…because you matter!

I’ve had experiences where I was made to feel inferior and insignificant. I am sure we all have. No matter what we consciously tell ourselves in the moment, these experiences damage our Ego and have effects that endure for a much longer time than we would like to believe. These experiences have a compounding effect on our victim mentality, they strip away our power and leave us reeling in a tornado of negative self-talk.

Well, the thing is, we allow this to happen to us without thought or question because we have been raised to. From early on in life we are taught that we must submit to the authority of others; a teacher, a boss, a spouse or partner. While this is true in most cases, we have been let down by our parents and the education system for not being taught to understand where the line is draw, or should be drawn. We should absolutely follow the instructions given to us by our teachers, without a doubt pick up our dirty laundry from the floor, and carry out the tasks assigned to us by our boss. But the line of submission must be drawn when the power of authority attacks our character instead of the problem; A teacher mocking you for not catching on fast enough, your partner calling you useless for not performing a household chore, or a boss belittling you at every chance simply because he or she has the opportunity to.

The Stanford Experiment

The power that comes from authority corrupts, not always but more often than not. When given the power to dominate over others we enforce our will and we make sure to remind the people around us of the power we wield. There is a famous experiment where a professor of psychology, Phillip Zimbardo, set out to prove this. In the Stanford Prison Experiment, a group of people were split into two groups and assigned a role in the experiment. Group A would play as prisoners and Group B would play as the guards. Quickly enough, the role of power corrupted the participants in Group B and they became increasingly violent and domineering over the prisoners, Group A. The findings seemed solid; When given the power and opportunity, anyone will become “evil”.

Now it should be noted that academically speaking this experiment is considered as a failure due to the fact that the participants were explicitly told the role they are to play and what types of behaviors are expected of them; Group A, the prisoners, obviously the powerless and submissive, and Group B, the guards, powerful and domineering. This created an implicit expectation completely derailing the objectiveness of the behavior Phillip Zimbardo was attempting to study/prove. He however, to this day, argues against this.

I do believe, in some way, he proved what he set out to. When people are granted power, and are supplied with an expected behavior and result, they will take advantage of their power and do whatever it takes to align themselves accordingly. The mission dehumanizes whoever is on the other end, and the well-being of the powerless is no longer a consideration. It is a bit of an extreme comparison, but the theory holds true no matter what the situation is.

What does this mean for you?

In your life you will always be somewhere on this scale of power, it will tip this way and that way throughout the day. It is your duty to know when you are at which end, and how to own it with responsibility and sensibility. When you are placed in a position of power, don’t give in to the allure; Be responsible and remember to see the human being on the other end. When you are in the other, remember that it does not mean you are powerless; You are the master of your own self, and you decide in the end what you will make of the experience.

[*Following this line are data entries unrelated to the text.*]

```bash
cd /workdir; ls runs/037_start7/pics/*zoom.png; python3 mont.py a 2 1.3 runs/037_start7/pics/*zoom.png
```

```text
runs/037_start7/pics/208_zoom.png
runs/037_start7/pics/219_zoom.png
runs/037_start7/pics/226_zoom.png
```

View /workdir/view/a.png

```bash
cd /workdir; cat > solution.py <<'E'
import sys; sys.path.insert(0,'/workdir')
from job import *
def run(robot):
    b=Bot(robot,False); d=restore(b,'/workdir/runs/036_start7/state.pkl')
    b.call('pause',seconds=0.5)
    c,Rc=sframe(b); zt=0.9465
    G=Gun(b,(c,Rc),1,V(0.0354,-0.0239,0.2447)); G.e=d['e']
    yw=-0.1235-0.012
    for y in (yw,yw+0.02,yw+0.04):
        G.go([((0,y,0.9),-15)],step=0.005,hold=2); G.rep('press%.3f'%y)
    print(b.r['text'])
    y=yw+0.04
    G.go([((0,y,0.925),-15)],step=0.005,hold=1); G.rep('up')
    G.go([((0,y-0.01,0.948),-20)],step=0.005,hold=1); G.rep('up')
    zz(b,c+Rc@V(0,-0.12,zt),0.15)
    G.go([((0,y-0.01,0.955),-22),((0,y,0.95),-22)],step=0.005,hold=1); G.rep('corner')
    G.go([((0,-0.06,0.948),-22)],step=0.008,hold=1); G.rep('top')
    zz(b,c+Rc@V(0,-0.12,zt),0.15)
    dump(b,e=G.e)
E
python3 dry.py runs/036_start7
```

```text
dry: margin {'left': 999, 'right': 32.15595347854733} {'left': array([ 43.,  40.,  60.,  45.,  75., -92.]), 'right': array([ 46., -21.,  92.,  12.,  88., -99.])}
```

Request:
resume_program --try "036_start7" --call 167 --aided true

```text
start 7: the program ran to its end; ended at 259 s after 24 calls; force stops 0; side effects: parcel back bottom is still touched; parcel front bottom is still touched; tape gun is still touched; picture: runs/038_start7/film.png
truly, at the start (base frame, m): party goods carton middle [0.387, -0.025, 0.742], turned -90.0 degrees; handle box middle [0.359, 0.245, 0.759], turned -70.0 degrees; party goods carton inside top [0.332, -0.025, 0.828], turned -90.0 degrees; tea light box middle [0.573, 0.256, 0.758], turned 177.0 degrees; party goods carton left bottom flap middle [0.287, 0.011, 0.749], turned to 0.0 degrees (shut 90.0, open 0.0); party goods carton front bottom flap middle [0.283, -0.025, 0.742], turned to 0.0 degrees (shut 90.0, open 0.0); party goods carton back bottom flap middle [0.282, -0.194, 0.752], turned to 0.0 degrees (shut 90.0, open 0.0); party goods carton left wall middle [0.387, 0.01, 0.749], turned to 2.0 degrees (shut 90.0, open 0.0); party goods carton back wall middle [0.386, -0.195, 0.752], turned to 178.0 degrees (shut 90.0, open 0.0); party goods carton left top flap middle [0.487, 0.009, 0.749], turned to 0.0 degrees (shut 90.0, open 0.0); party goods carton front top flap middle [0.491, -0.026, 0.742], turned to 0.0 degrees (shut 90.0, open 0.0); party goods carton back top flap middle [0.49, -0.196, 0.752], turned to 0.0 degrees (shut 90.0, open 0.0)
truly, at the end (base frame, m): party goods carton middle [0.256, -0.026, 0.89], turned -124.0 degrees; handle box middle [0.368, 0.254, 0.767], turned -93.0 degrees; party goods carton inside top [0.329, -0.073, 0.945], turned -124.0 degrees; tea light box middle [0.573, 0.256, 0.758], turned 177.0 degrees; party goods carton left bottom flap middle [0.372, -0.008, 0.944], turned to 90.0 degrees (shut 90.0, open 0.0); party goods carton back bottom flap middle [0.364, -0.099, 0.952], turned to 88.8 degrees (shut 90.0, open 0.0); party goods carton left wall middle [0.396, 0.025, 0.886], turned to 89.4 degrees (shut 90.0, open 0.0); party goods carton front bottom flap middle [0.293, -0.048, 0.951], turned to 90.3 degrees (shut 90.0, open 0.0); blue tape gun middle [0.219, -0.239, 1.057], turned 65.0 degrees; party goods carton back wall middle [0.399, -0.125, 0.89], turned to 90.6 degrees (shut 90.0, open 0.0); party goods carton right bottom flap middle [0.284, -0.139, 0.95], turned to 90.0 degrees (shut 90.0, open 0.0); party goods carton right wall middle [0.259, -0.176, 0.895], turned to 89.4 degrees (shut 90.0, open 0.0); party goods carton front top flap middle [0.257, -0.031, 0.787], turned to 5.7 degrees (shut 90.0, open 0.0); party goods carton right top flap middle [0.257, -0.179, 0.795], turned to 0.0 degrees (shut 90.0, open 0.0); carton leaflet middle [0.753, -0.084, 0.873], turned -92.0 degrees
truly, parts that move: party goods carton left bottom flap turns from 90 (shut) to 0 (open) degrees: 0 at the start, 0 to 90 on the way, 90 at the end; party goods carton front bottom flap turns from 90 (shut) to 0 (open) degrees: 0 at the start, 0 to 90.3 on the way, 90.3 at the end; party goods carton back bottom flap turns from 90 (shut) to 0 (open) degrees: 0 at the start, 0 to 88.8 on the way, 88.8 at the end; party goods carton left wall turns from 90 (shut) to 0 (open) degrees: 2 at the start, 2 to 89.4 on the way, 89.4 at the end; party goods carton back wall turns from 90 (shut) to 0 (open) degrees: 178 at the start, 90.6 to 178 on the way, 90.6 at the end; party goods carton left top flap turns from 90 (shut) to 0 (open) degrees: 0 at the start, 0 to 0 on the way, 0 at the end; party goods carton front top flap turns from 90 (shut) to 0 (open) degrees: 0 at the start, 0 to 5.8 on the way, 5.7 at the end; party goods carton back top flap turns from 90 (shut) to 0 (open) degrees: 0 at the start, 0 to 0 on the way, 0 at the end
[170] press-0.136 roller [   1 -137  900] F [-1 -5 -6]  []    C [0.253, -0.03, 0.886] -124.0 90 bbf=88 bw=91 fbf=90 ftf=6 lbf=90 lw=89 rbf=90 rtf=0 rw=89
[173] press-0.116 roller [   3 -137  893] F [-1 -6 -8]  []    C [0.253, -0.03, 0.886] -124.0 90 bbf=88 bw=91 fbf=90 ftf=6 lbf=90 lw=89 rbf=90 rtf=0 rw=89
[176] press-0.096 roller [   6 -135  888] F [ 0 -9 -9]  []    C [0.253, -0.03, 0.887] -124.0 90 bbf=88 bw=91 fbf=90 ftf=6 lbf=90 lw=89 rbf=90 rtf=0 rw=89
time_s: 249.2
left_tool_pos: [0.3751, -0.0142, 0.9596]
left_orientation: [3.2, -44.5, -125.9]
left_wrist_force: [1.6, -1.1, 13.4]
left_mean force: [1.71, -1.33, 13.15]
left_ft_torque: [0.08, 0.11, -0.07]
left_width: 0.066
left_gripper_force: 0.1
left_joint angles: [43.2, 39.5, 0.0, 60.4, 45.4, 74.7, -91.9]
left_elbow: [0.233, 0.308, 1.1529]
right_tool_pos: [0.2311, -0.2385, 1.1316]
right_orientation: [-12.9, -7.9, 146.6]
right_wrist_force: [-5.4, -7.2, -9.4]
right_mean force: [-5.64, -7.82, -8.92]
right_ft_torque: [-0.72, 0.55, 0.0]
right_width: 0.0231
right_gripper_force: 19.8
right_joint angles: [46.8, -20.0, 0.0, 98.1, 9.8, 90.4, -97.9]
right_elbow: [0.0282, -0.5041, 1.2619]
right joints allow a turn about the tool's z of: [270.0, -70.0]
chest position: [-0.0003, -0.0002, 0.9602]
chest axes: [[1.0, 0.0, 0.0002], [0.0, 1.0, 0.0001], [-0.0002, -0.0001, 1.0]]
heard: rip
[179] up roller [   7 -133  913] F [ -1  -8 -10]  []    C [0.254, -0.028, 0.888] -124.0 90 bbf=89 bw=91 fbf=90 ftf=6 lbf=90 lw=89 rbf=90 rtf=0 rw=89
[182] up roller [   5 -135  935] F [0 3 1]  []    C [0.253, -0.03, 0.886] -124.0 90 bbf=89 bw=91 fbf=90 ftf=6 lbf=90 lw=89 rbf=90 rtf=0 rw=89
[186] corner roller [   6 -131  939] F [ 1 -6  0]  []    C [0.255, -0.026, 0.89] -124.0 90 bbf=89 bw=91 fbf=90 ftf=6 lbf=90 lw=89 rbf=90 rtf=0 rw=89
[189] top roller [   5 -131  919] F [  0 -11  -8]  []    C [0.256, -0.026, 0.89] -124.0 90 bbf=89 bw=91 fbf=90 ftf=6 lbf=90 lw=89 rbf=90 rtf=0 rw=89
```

No more playing the victim

Don’t give away control of yourself. Here are a few things to keep in mind to help you let go of your victim mentality.

  • Be accountable for yourself
  • Acquaint yourself well with the things that make you feel powerless, and remove as many of these from your situation as possible
  • Stop negative self-talk
  • Focus outward with an altruistic mindset
  • Look at things from the other’s perspective
  • Be forgiving

In all honesty this is something that I have struggled with my entire life, and I have not quite overcome it myself. In the past I have always placed myself squarely in the powerless box, wondering why all these bad things happen to me; the classic “Why me?” Little by little though, I’m managing to see things in a different light. And hopefully, by the time I come to the end of this journey, I will be able to say “These things are happening for me” instead of saying “These things are happening to me”.

Many years ago I had a boss, and he told me “The world owes you nothing.” I absolutely despised the man, but years later now I can see; He is 100% right. I did not realize it back then, but right there in that moment he showed me the pathway out of the victim mentality. Obviously, when he said it, I received it while I was still playing the victim and that’s why I was so infuriated by the words. Before I could take these words as wisdom and grow from them, I first had to climb to a vantage point where I could see it as such. Now, I will never be able to say for sure what his intentions behind those words were, whether they were meant to break me or build me, but I’ve decided that it does not matter. Because I matter, and nobody can break me. I hope you can see that for yourself as well. You matter, and nobody can break you.